This is some kinda fucked up sordid doggy brothel peepshow bullshit.
I was on top riding him and his friend walks in and watched for a minute before he realized what was going on
I was. I was trying to blow bubbles in the toilet after I threw up in it. They had to carry me everywhere. I lost a sock.
she screamed"i told you already! counter clockwise spiral and the clockwise spiral!!" right in the middle of sex
wow, i never thought dating a choreographer would be so harsh
After we hooked up, he left the room and no one has seen him since last night. That kid redefined hit it and quit it.

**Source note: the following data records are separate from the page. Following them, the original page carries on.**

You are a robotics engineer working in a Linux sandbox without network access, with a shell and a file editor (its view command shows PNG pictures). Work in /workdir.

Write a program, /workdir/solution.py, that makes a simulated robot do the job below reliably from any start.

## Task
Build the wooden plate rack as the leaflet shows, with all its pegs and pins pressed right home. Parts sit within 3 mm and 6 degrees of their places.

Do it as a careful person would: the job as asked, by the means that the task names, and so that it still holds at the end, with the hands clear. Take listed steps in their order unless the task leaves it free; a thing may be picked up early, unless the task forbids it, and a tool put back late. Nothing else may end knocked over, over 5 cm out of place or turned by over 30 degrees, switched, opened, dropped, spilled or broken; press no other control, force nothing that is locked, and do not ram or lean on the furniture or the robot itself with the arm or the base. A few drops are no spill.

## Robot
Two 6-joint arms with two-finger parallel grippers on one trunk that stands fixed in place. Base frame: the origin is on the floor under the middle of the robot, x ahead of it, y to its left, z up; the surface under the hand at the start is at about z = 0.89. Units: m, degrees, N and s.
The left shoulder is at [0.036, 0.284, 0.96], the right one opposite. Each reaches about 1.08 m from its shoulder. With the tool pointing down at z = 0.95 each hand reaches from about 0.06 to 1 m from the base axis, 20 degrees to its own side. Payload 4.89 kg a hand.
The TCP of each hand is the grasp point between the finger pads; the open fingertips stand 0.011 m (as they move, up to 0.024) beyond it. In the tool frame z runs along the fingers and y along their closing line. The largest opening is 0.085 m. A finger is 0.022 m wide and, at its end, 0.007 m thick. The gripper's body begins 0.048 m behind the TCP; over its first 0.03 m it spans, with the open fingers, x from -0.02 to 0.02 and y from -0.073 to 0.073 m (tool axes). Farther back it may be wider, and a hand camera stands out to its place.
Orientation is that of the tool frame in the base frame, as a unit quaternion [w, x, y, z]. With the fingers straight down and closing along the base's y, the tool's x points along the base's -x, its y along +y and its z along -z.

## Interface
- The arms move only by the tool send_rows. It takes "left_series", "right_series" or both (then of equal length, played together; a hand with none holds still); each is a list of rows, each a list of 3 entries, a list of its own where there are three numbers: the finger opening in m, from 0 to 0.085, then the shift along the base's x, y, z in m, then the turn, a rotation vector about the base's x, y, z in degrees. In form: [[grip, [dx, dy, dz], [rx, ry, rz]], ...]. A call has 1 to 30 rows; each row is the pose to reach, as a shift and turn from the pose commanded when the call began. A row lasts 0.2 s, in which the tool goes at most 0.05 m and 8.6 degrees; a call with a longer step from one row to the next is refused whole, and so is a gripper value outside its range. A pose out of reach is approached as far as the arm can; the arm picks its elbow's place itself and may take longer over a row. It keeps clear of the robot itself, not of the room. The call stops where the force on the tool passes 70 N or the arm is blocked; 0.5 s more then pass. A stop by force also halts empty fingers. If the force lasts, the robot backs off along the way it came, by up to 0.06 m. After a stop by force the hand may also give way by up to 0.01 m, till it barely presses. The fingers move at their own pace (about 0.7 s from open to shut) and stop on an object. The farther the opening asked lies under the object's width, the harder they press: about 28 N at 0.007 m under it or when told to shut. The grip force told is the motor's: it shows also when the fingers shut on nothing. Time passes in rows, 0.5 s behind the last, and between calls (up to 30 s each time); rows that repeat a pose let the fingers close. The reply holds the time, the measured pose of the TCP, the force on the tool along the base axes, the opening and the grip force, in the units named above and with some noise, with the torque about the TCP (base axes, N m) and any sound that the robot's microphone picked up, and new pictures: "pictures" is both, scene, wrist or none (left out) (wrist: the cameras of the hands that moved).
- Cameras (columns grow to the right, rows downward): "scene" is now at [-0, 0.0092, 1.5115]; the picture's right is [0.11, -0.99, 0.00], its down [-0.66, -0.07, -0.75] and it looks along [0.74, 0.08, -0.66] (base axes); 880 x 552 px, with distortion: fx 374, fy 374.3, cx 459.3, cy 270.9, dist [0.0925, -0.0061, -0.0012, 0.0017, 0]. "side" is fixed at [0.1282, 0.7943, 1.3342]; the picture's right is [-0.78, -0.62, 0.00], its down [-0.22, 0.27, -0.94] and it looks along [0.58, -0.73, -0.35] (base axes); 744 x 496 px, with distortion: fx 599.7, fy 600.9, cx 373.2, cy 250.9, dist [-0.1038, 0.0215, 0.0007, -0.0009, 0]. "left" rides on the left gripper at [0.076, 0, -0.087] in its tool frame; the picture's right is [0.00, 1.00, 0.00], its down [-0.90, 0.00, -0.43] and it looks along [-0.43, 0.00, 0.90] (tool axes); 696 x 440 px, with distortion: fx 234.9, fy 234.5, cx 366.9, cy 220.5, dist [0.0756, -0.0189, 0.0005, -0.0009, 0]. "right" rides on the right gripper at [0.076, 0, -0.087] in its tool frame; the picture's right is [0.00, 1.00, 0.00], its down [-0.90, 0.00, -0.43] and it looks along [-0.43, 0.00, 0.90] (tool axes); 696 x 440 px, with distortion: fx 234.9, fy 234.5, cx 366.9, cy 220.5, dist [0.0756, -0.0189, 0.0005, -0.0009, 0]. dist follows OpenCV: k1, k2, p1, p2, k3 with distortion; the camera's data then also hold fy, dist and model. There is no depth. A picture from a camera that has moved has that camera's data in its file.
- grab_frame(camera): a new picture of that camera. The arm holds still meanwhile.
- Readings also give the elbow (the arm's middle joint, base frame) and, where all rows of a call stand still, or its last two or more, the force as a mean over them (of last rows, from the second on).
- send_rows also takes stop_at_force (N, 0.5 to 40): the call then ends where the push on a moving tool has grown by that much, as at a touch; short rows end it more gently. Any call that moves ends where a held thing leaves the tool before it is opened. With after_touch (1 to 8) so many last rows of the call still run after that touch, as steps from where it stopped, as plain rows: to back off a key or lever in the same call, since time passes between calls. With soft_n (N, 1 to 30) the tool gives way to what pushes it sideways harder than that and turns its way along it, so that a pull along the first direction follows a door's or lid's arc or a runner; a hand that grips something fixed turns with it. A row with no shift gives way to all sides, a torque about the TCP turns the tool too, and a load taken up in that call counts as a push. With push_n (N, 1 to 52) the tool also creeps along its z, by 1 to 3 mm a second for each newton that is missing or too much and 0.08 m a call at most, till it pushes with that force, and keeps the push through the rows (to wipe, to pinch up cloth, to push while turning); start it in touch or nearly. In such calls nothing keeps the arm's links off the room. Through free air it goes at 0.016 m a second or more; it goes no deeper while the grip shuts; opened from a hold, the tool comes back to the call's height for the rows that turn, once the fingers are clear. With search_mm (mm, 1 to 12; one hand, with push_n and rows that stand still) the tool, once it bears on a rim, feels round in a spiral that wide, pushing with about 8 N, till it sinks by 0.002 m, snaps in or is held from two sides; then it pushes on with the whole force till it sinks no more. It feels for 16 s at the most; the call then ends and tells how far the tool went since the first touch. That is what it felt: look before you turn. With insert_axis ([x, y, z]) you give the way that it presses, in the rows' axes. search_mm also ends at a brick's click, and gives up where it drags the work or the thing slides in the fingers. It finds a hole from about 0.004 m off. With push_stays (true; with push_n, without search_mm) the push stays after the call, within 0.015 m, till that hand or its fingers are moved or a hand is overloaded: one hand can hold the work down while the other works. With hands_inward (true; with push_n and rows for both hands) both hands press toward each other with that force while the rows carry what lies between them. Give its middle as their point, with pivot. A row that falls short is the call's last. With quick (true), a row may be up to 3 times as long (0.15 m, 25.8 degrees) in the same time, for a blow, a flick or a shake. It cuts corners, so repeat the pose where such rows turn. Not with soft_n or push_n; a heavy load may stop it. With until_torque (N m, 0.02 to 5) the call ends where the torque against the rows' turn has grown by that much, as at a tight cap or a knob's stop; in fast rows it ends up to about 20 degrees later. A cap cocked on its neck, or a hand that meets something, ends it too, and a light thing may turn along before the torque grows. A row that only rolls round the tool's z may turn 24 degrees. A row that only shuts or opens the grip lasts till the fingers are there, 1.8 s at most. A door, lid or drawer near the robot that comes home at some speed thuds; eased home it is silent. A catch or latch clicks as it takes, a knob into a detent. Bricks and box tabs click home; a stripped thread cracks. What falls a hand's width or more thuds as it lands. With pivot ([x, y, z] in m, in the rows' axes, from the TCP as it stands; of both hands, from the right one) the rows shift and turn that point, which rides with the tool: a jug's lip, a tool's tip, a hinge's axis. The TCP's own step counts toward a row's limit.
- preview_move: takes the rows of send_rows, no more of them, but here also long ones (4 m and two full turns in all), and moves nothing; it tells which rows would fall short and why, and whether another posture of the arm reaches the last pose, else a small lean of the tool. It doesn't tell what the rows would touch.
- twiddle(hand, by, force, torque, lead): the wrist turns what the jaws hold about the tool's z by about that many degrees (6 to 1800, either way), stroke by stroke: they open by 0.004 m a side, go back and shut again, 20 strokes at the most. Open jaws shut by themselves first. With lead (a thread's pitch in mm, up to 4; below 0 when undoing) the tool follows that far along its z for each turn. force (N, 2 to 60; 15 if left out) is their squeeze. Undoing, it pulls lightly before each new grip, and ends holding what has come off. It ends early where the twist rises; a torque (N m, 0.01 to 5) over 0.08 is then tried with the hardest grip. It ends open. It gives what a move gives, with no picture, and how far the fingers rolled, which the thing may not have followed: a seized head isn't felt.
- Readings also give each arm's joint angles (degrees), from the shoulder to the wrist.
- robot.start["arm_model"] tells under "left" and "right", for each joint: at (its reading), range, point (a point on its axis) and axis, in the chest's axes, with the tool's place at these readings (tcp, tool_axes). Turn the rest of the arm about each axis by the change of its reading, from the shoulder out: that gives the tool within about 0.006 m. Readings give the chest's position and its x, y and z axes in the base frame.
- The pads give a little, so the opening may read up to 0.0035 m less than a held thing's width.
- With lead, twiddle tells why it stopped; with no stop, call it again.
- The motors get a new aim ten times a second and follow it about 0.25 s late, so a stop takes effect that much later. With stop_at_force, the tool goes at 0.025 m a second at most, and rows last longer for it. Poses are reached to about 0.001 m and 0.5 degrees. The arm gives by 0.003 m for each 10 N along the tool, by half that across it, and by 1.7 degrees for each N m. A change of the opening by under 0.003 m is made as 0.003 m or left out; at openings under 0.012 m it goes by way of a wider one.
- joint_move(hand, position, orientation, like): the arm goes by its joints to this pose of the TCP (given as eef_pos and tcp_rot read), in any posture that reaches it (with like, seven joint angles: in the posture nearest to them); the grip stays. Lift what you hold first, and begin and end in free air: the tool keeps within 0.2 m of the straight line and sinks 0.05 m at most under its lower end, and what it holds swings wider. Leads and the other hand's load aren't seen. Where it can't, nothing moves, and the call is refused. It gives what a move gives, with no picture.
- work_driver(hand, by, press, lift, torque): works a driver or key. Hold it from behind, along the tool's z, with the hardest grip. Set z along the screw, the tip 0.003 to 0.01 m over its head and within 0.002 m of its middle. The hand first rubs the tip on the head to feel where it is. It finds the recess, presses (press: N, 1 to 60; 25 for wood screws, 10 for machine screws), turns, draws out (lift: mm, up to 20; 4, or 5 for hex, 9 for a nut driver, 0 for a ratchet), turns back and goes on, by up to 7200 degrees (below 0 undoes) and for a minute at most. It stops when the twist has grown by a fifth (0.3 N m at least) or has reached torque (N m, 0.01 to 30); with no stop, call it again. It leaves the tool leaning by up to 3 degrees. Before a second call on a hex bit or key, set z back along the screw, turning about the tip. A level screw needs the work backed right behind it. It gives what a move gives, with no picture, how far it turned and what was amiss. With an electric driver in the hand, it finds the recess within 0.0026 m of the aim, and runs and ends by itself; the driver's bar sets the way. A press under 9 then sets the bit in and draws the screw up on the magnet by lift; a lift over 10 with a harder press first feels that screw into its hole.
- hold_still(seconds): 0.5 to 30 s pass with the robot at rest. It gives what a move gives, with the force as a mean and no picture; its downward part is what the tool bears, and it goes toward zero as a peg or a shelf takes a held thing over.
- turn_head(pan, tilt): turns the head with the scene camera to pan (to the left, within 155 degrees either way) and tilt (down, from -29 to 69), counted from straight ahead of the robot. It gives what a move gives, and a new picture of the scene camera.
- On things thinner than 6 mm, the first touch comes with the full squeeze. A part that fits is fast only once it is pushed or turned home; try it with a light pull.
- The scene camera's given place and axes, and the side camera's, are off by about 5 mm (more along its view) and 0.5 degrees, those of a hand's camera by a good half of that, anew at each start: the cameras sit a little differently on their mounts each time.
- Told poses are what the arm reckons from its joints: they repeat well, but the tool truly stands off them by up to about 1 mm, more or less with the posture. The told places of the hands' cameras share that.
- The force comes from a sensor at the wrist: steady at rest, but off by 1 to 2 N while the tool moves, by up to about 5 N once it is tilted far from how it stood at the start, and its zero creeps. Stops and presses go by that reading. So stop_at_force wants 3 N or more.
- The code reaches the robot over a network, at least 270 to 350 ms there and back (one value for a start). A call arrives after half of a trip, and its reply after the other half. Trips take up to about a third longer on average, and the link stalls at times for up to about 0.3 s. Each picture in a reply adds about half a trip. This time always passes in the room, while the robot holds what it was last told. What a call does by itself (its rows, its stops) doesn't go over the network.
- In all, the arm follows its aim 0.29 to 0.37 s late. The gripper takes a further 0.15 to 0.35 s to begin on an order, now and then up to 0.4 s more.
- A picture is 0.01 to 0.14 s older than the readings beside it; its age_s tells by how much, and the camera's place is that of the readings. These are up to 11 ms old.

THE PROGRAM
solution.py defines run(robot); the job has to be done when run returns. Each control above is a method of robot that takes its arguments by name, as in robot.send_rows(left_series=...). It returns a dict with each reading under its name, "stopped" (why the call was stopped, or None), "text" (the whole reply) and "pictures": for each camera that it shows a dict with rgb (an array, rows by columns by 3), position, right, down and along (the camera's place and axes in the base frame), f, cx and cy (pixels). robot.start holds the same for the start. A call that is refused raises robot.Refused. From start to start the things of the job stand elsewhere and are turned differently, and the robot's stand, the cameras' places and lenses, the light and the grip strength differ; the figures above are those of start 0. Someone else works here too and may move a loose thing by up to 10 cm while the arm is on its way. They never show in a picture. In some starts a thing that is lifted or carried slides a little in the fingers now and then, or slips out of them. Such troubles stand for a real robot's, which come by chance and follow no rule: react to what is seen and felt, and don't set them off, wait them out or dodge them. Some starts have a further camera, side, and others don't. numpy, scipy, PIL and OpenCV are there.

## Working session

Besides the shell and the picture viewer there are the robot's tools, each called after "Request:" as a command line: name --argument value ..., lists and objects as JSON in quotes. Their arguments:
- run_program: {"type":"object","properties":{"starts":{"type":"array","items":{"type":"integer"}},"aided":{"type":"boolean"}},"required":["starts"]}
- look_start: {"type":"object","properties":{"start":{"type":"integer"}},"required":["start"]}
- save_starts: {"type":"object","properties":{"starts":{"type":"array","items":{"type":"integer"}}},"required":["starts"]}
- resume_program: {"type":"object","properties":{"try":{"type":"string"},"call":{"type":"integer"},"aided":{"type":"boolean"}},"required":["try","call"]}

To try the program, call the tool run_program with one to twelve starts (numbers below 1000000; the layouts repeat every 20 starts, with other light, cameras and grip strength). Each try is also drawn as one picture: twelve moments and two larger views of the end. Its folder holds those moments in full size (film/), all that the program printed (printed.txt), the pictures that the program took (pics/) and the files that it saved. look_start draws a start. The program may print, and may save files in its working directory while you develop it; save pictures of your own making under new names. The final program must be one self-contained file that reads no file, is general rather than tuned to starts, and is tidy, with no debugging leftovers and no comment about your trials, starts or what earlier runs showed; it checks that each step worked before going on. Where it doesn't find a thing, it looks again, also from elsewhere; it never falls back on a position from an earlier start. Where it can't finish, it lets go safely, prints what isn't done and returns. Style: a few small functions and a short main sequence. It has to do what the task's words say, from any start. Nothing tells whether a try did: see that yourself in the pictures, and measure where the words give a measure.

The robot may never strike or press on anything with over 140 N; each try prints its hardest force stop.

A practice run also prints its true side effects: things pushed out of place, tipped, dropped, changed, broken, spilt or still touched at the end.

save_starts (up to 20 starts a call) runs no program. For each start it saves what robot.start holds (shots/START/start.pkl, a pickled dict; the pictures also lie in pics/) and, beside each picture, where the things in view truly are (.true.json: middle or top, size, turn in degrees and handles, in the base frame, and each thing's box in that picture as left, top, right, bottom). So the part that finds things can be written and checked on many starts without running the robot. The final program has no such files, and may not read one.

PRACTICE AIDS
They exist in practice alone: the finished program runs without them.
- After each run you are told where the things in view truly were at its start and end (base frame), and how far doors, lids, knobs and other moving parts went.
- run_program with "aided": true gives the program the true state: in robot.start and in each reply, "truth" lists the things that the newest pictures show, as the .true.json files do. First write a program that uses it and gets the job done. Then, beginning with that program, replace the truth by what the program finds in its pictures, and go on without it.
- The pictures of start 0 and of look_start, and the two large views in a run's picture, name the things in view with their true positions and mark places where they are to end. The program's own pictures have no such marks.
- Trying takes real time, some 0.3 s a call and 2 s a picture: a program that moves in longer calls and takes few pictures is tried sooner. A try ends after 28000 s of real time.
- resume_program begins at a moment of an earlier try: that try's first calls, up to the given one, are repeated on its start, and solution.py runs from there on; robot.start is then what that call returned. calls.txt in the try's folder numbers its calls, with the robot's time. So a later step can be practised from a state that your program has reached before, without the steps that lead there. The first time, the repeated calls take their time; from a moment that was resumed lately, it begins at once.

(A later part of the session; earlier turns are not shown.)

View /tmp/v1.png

I have an asthmatic alcoholic for a roommate. That can't be safe.
judging by the cake all over the hall, my neighbors had a pretty successful thursday too.
Im pretty sure that girl just said "Im taking you home even if your girlfriend has to come too." Why are we here again?
I think your dick broke my retainer, I normally wouldnt care but my orthodontist died and I don't want my first appt to be blow job broken retainer with a new ortho.
I know he is still a student. I am not asking if his being an underwear model makes it more ethical, just less prosocutable.
If the world ends now I want you to know I was on my favorite toilet fighting the good fight.
The fact that it was "anything but a cup" now explains the cowboy boots and fishbowl aftermath at the apartment.
I understand, but unless there is an intervention for me being planned, i DON NOT want to talk about my life choices
He told me he loved me...but added "you crazy bitch" at the end. Does it still count???
I keep worrying the police are going to come looking for us.
For which one? Starting a fire on my porch or having sex on my porch?